The Significance of Pornography

In a society saturated with pornography, ‌dire consequences have emerged. The disconnection between⁤ men and women, decreased⁤ intimacy, and societal ⁢sexual ⁣dysfunction are prevalent.​ Views on pornography vary widely, with differing perspectives on its impact. The normalization of explicit content has reshaped‌ societal norms and ‍relationships, leading to a‍ decline in traditional values. The proliferation of⁢ pornography in society has resulted in severe outcomes, including the​ alienation between genders, a ⁣decline in intimacy, and widespread sexual issues. Opinions on pornography differ greatly, influencing how​ its effects⁣ are perceived.⁤ The normalization of explicit material has redefined social standards and interpersonal connections, contributing to the erosion of traditional ​values.

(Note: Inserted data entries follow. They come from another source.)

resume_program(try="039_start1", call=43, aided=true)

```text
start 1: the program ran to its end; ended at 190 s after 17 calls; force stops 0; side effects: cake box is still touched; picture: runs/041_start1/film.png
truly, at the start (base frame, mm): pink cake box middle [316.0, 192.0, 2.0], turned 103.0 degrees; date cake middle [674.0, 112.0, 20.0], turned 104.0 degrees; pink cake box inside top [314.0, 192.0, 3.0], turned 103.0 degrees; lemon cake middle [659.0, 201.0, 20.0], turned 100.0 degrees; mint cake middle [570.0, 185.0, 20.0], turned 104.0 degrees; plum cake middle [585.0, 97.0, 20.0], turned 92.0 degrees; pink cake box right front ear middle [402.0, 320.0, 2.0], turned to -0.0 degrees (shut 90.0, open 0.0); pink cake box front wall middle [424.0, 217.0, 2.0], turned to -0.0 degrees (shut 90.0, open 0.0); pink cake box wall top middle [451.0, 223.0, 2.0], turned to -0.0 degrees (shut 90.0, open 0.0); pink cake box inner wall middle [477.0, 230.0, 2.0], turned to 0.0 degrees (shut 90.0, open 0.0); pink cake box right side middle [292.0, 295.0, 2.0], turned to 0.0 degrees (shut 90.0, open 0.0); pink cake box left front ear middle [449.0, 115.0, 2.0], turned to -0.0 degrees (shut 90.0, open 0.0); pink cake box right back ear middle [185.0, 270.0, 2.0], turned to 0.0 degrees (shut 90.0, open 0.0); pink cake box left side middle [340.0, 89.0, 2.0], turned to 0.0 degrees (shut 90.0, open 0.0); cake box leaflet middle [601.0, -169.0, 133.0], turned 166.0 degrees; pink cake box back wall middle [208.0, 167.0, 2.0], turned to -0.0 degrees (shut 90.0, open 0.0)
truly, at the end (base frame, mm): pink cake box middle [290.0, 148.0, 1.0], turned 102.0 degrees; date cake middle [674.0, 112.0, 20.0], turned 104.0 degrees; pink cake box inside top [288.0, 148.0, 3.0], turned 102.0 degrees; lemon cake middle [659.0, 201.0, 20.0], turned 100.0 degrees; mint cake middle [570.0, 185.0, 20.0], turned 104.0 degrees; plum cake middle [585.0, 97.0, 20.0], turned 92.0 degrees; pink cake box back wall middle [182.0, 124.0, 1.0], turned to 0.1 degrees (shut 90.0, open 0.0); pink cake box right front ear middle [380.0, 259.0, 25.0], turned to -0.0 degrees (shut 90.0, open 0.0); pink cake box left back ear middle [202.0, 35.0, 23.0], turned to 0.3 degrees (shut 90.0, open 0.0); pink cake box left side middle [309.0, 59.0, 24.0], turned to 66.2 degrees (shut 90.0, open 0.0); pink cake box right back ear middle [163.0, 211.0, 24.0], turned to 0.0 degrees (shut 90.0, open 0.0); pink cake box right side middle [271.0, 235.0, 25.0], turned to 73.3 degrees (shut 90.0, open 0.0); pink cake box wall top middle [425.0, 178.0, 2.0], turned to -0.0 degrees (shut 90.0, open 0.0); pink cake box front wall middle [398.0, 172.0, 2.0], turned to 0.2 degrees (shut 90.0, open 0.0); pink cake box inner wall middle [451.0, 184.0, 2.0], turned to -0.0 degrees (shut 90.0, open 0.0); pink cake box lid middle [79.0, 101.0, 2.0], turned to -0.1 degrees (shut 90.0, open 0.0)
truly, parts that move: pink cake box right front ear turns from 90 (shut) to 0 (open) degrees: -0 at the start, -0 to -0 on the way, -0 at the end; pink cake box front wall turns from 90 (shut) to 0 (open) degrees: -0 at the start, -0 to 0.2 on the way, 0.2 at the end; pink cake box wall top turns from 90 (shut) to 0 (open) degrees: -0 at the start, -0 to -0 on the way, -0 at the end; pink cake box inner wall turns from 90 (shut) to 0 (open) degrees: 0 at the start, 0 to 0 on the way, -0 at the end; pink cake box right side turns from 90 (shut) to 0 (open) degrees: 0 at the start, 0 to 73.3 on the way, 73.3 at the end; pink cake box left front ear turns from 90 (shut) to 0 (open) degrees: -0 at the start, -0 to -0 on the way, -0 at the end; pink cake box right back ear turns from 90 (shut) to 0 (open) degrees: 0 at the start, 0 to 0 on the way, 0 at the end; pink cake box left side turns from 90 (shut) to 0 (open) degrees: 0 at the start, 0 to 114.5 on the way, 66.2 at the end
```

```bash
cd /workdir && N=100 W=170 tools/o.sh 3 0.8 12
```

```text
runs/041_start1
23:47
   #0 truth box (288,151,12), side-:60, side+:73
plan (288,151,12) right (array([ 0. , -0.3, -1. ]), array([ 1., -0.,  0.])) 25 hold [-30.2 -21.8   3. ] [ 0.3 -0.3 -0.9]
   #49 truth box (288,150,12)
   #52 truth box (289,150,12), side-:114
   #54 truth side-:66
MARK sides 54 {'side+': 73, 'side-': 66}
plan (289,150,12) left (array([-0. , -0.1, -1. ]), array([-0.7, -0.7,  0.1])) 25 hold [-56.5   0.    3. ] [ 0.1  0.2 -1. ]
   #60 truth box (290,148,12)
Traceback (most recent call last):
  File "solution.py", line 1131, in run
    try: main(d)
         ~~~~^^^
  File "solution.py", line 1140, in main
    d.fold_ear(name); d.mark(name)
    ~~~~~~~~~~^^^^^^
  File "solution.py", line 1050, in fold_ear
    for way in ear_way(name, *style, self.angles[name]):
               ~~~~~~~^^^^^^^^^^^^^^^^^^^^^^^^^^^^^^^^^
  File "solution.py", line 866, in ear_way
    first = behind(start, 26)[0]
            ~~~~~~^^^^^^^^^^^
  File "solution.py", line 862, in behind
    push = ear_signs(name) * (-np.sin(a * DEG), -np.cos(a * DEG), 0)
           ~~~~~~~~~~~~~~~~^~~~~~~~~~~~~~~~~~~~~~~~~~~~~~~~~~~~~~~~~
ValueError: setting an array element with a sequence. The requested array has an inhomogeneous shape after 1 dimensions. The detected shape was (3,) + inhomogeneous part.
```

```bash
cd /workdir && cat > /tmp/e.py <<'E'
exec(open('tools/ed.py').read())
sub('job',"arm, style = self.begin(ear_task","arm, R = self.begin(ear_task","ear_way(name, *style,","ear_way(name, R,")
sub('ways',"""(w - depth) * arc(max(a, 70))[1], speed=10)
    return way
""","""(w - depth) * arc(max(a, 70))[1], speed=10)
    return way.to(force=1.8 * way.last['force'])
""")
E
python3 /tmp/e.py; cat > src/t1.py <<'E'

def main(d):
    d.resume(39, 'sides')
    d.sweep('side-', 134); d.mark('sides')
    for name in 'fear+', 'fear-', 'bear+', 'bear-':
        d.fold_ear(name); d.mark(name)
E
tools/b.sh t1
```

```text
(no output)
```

The results of our pornography-drenched society are in. And they’re hideous.

Pornography has disconnected men from women. It has led to less mating – after all, why date when you can get the dopamine hit of seeing bodies in various combinations at the touch of a button – and serious, society-wide sexual dysfunction (certain studies now claim that up to 30% of young men now suffer from erectile dysfunction). It has emptied wallets and souls. The average age of first pornography viewing for males is now 12. Some 73% of teens aged 13-17 have watched pornography. The brain can respond to pornography and its attendant dopamine hits much like a drug. And just like a drug, for some, higher doses may be necessary in order to achieve the original effect.

In the last few years, the question of pornography has reared its seamy head. The availability and regulation of pornography has cut across political lines: libertarians see pornography as a harmless good, a simple and disposable product that harms no one; traditional conservatives see pornography as a damaging and soul-crushing symptom of hedonistic individualism; radical leftists see pornography as a form of female empowerment, with women “finally” controlling their own sexuality; traditional liberals see pornography as exploitation of women, a form of patriarchal domination.

Oddly enough, our pornographic society is a sex-free, relationship-free society. We date less. We get married later, if at all. We have fewer children, if any. We do not form the little platoons of society – the family – necessary for its preservation. Not all of that is pornography, of course. But the utter pervasiveness of pornography isn’t a minor factor, either.

All of this was foreseeable. In 2005, at the age of 21, I wrote a book titled “Porn Generation” – a book that was widely seen by many on both Right and Left as alarmist and prudish. That descriptor – prudish – was, at the time, one of the worst slurs you could toss at someone. It meant that you were repressed, that you were a Bible thumper. That you were – gasp! – judgmental. In the book, I wrote that pornography had become absolutely mainstream, from music to television to movies to education.

That was before the era of Kim Kardashian.

Here is what I wrote:

Our culture has bred hollow young men, obsessed with self-gratification. Young women are told to act like sex objects – and enjoy it…Society told the porn generation that final moral authority rests inside each of us – and in our vanity, we listened. The mainstream acceptance of pornography has become a social fact….In the absence of community-promoted traditional standards, subjectivism reigns. Nothing is expected of anyone; everyone may make his own rules about what is best. The “live and let live” societal model is a recipe for societal disaster.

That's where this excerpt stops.